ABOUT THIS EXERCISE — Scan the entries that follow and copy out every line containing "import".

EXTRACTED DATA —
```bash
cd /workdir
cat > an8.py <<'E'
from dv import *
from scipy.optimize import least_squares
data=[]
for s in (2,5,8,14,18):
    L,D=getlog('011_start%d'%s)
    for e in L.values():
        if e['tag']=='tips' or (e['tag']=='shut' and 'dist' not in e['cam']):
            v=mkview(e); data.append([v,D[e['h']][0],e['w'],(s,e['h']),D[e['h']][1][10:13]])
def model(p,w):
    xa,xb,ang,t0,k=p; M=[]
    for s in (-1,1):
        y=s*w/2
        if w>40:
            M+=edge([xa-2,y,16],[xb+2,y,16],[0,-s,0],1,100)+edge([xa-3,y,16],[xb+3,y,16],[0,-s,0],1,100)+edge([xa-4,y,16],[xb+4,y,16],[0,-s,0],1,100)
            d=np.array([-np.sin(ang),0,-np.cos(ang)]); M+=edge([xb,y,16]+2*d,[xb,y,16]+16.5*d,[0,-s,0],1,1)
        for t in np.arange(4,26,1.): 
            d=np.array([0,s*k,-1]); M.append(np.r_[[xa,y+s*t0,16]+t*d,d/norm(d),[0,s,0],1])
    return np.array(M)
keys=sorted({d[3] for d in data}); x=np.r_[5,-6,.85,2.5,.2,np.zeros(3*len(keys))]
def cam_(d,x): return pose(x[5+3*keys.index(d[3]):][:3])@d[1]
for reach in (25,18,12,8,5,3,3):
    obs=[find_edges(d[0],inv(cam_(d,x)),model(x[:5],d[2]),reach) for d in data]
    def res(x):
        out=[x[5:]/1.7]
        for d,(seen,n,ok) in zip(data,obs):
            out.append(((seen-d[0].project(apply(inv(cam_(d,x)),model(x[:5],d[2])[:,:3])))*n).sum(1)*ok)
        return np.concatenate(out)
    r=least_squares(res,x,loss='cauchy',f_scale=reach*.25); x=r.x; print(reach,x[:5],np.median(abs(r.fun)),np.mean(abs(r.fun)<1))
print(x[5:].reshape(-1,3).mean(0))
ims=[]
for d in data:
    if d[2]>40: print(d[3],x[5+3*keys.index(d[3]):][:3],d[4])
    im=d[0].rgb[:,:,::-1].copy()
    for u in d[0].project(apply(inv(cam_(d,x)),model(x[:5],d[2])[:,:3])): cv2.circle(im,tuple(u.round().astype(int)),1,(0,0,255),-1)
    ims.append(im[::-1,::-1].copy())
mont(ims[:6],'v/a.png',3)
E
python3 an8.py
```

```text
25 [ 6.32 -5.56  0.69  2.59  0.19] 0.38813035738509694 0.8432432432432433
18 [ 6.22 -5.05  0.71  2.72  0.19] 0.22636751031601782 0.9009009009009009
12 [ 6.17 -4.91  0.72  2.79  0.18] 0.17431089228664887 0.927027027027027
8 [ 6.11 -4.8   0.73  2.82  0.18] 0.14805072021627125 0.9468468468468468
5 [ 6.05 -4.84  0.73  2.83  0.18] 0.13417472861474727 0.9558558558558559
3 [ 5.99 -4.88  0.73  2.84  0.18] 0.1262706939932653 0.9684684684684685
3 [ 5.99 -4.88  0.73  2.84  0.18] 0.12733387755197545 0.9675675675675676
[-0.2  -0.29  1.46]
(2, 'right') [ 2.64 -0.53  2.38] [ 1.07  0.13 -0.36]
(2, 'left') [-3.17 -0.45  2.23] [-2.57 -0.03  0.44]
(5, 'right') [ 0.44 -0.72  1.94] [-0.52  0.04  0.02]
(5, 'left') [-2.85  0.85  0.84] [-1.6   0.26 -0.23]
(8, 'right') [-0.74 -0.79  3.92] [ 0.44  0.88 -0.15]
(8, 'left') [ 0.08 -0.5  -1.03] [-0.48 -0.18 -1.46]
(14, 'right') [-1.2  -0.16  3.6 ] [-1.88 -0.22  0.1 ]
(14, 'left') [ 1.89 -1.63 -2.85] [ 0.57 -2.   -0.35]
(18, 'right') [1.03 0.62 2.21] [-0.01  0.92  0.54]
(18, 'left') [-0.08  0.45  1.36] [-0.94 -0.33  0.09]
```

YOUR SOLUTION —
from dv import *
from scipy.optimize import least_squares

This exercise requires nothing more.